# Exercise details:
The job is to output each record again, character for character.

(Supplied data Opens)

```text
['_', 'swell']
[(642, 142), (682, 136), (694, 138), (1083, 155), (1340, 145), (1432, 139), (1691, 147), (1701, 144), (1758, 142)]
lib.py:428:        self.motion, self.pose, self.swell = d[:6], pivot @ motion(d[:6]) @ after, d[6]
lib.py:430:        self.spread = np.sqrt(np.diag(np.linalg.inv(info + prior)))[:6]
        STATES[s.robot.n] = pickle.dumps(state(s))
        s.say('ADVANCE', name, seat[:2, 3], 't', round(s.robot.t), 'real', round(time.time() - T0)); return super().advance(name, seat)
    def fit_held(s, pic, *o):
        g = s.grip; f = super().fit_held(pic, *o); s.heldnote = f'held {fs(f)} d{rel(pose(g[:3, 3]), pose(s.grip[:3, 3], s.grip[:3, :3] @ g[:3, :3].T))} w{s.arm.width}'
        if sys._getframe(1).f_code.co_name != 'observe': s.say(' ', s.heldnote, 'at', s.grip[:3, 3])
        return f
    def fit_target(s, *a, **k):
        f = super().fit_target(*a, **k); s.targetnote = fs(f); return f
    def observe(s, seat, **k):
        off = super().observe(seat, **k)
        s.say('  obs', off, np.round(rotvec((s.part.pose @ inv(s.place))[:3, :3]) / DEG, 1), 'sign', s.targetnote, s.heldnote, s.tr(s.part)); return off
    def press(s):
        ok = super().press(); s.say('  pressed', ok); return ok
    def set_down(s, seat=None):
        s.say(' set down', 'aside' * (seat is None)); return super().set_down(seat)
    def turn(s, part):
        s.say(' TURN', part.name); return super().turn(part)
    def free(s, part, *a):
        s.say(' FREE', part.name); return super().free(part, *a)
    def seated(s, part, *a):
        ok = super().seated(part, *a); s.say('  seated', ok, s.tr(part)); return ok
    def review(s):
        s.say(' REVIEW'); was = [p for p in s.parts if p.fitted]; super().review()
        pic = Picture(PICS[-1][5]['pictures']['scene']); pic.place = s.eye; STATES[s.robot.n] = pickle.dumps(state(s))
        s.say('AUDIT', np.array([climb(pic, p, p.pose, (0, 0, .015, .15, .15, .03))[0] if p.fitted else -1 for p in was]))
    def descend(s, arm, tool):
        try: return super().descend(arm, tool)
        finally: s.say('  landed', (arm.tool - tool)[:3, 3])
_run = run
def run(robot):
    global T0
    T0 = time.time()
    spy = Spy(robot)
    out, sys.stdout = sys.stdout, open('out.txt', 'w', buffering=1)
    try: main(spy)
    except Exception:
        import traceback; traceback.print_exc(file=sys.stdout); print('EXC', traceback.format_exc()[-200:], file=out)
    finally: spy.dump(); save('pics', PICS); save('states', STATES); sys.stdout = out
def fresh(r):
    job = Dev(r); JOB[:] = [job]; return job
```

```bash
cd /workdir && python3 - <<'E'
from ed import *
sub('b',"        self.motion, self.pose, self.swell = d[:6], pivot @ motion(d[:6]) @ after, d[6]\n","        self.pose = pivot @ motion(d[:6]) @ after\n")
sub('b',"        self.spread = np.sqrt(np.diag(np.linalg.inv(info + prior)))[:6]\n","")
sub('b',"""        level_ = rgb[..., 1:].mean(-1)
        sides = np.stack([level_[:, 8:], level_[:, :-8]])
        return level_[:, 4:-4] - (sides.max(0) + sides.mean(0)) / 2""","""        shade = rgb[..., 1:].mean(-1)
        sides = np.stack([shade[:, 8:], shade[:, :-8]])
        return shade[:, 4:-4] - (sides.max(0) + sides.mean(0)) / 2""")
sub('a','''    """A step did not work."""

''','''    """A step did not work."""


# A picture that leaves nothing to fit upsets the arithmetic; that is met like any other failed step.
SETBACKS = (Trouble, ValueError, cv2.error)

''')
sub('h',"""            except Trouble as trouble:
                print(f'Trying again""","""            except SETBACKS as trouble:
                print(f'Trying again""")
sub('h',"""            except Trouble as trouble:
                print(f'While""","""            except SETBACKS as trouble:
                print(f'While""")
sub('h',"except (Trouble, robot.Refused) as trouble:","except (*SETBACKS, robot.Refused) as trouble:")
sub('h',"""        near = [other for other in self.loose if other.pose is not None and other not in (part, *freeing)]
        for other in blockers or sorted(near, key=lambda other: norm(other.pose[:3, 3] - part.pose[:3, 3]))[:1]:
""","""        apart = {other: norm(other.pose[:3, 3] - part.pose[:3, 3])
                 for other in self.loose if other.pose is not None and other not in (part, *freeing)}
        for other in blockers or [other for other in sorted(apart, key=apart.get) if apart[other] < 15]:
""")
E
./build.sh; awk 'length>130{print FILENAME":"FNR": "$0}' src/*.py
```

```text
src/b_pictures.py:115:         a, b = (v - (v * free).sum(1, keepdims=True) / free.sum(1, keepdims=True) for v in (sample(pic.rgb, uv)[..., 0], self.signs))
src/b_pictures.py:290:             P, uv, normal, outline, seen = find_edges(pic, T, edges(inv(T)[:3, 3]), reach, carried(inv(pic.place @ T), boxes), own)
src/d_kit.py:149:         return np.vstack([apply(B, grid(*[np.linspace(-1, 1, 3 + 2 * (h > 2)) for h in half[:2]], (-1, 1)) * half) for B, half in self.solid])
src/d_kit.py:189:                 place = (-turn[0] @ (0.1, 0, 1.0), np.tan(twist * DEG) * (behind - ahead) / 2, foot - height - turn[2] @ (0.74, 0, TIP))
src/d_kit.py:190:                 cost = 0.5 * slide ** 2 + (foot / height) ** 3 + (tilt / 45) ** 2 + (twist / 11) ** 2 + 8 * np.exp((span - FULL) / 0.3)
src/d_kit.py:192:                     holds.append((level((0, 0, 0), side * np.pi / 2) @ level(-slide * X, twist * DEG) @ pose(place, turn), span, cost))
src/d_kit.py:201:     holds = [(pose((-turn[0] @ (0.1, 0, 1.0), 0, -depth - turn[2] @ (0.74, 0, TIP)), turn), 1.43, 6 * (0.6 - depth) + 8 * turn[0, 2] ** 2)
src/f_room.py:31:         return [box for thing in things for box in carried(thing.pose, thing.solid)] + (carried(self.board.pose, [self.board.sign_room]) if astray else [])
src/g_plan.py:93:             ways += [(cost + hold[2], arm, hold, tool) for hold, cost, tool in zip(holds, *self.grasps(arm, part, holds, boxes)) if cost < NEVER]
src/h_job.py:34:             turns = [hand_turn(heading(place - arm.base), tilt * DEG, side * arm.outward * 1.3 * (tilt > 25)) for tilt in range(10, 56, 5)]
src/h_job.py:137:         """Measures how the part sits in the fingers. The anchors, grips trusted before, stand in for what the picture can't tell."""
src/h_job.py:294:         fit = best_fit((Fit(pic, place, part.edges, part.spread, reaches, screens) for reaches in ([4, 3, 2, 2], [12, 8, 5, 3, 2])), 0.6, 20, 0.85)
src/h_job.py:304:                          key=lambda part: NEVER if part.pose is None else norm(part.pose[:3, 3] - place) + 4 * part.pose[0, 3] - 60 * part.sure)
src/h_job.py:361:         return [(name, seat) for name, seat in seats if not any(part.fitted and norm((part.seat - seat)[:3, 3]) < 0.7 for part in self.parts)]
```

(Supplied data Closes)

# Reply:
```text
['_', 'swell']
[(642, 142), (682, 136), (694, 138), (1083, 155), (1340, 145), (1432, 139), (1691, 147), (1701, 144), (1758, 142)]
lib.py:428:        self.motion, self.pose, self.swell = d[:6], pivot @ motion(d[:6]) @ after, d[6]
lib.py:430:        self.spread = np.sqrt(np.diag(np.linalg.inv(info + prior)))[:6]
        STATES[s.robot.n] = pickle.dumps(state(s))
        s.say('ADVANCE', name, seat[:2, 3], 't', round(s.robot.t), 'real', round(time.time() - T0)); return super().advance(name, seat)
    def fit_held(s, pic, *o):
        g = s.grip; f = super().fit_held(pic, *o); s.heldnote = f'held {fs(f)} d{rel(pose(g[:3, 3]), pose(s.grip[:3, 3], s.grip[:3, :3] @ g[:3, :3].T))} w{s.arm.width}'
        if sys._getframe(1).f_code.co_name != 'observe': s.say(' ', s.heldnote, 'at', s.grip[:3, 3])
        return f
    def fit_target(s, *a, **k):
        f = super().fit_target(*a, **k); s.targetnote = fs(f); return f
    def observe(s, seat, **k):
        off = super().observe(seat, **k)
        s.say('  obs', off, np.round(rotvec((s.part.pose @ inv(s.place))[:3, :3]) / DEG, 1), 'sign', s.targetnote, s.heldnote, s.tr(s.part)); return off
    def press(s):
        ok = super().press(); s.say('  pressed', ok); return ok
    def set_down(s, seat=None):
        s.say(' set down', 'aside' * (seat is None)); return super().set_down(seat)
    def turn(s, part):
        s.say(' TURN', part.name); return super().turn(part)
    def free(s, part, *a):
        s.say(' FREE', part.name); return super().free(part, *a)
    def seated(s, part, *a):
        ok = super().seated(part, *a); s.say('  seated', ok, s.tr(part)); return ok
    def review(s):
        s.say(' REVIEW'); was = [p for p in s.parts if p.fitted]; super().review()
        pic = Picture(PICS[-1][5]['pictures']['scene']); pic.place = s.eye; STATES[s.robot.n] = pickle.dumps(state(s))
        s.say('AUDIT', np.array([climb(pic, p, p.pose, (0, 0, .015, .15, .15, .03))[0] if p.fitted else -1 for p in was]))
    def descend(s, arm, tool):
        try: return super().descend(arm, tool)
        finally: s.say('  landed', (arm.tool - tool)[:3, 3])
_run = run
def run(robot):
    global T0
    T0 = time.time()
    spy = Spy(robot)
    out, sys.stdout = sys.stdout, open('out.txt', 'w', buffering=1)
    try: main(spy)
    except Exception:
        import traceback; traceback.print_exc(file=sys.stdout); print('EXC', traceback.format_exc()[-200:], file=out)
    finally: spy.dump(); save('pics', PICS); save('states', STATES); sys.stdout = out
def fresh(r):
    job = Dev(r); JOB[:] = [job]; return job
```

```bash
cd /workdir && python3 - <<'E'
from ed import *
sub('b',"        self.motion, self.pose, self.swell = d[:6], pivot @ motion(d[:6]) @ after, d[6]\n","        self.pose = pivot @ motion(d[:6]) @ after\n")
sub('b',"        self.spread = np.sqrt(np.diag(np.linalg.inv(info + prior)))[:6]\n","")
sub('b',"""        level_ = rgb[..., 1:].mean(-1)
        sides = np.stack([level_[:, 8:], level_[:, :-8]])
        return level_[:, 4:-4] - (sides.max(0) + sides.mean(0)) / 2""","""        shade = rgb[..., 1:].mean(-1)
        sides = np.stack([shade[:, 8:], shade[:, :-8]])
        return shade[:, 4:-4] - (sides.max(0) + sides.mean(0)) / 2""")
sub('a','''    """A step did not work."""

''','''    """A step did not work."""


# A picture that leaves nothing to fit upsets the arithmetic; that is met like any other failed step.
SETBACKS = (Trouble, ValueError, cv2.error)

''')
sub('h',"""            except Trouble as trouble:
                print(f'Trying again""","""            except SETBACKS as trouble:
                print(f'Trying again""")
sub('h',"""            except Trouble as trouble:
                print(f'While""","""            except SETBACKS as trouble:
                print(f'While""")
sub('h',"except (Trouble, robot.Refused) as trouble:","except (*SETBACKS, robot.Refused) as trouble:")
sub('h',"""        near = [other for other in self.loose if other.pose is not None and other not in (part, *freeing)]
        for other in blockers or sorted(near, key=lambda other: norm(other.pose[:3, 3] - part.pose[:3, 3]))[:1]:
""","""        apart = {other: norm(other.pose[:3, 3] - part.pose[:3, 3])
                 for other in self.loose if other.pose is not None and other not in (part, *freeing)}
        for other in blockers or [other for other in sorted(apart, key=apart.get) if apart[other] < 15]:
""")
E
./build.sh; awk 'length>130{print FILENAME":"FNR": "$0}' src/*.py
```

```text
src/b_pictures.py:115:         a, b = (v - (v * free).sum(1, keepdims=True) / free.sum(1, keepdims=True) for v in (sample(pic.rgb, uv)[..., 0], self.signs))
src/b_pictures.py:290:             P, uv, normal, outline, seen = find_edges(pic, T, edges(inv(T)[:3, 3]), reach, carried(inv(pic.place @ T), boxes), own)
src/d_kit.py:149:         return np.vstack([apply(B, grid(*[np.linspace(-1, 1, 3 + 2 * (h > 2)) for h in half[:2]], (-1, 1)) * half) for B, half in self.solid])
src/d_kit.py:189:                 place = (-turn[0] @ (0.1, 0, 1.0), np.tan(twist * DEG) * (behind - ahead) / 2, foot - height - turn[2] @ (0.74, 0, TIP))
src/d_kit.py:190:                 cost = 0.5 * slide ** 2 + (foot / height) ** 3 + (tilt / 45) ** 2 + (twist / 11) ** 2 + 8 * np.exp((span - FULL) / 0.3)
src/d_kit.py:192:                     holds.append((level((0, 0, 0), side * np.pi / 2) @ level(-slide * X, twist * DEG) @ pose(place, turn), span, cost))
src/d_kit.py:201:     holds = [(pose((-turn[0] @ (0.1, 0, 1.0), 0, -depth - turn[2] @ (0.74, 0, TIP)), turn), 1.43, 6 * (0.6 - depth) + 8 * turn[0, 2] ** 2)
src/f_room.py:31:         return [box for thing in things for box in carried(thing.pose, thing.solid)] + (carried(self.board.pose, [self.board.sign_room]) if astray else [])
src/g_plan.py:93:             ways += [(cost + hold[2], arm, hold, tool) for hold, cost, tool in zip(holds, *self.grasps(arm, part, holds, boxes)) if cost < NEVER]
src/h_job.py:34:             turns = [hand_turn(heading(place - arm.base), tilt * DEG, side * arm.outward * 1.3 * (tilt > 25)) for tilt in range(10, 56, 5)]
src/h_job.py:137:         """Measures how the part sits in the fingers. The anchors, grips trusted before, stand in for what the picture can't tell."""
src/h_job.py:294:         fit = best_fit((Fit(pic, place, part.edges, part.spread, reaches, screens) for reaches in ([4, 3, 2, 2], [12, 8, 5, 3, 2])), 0.6, 20, 0.85)
src/h_job.py:304:                          key=lambda part: NEVER if part.pose is None else norm(part.pose[:3, 3] - place) + 4 * part.pose[0, 3] - 60 * part.sure)
src/h_job.py:361:         return [(name, seat) for name, seat in seats if not any(part.fitted and norm((part.seat - seat)[:3, 3]) < 0.7 for part in self.parts)]
```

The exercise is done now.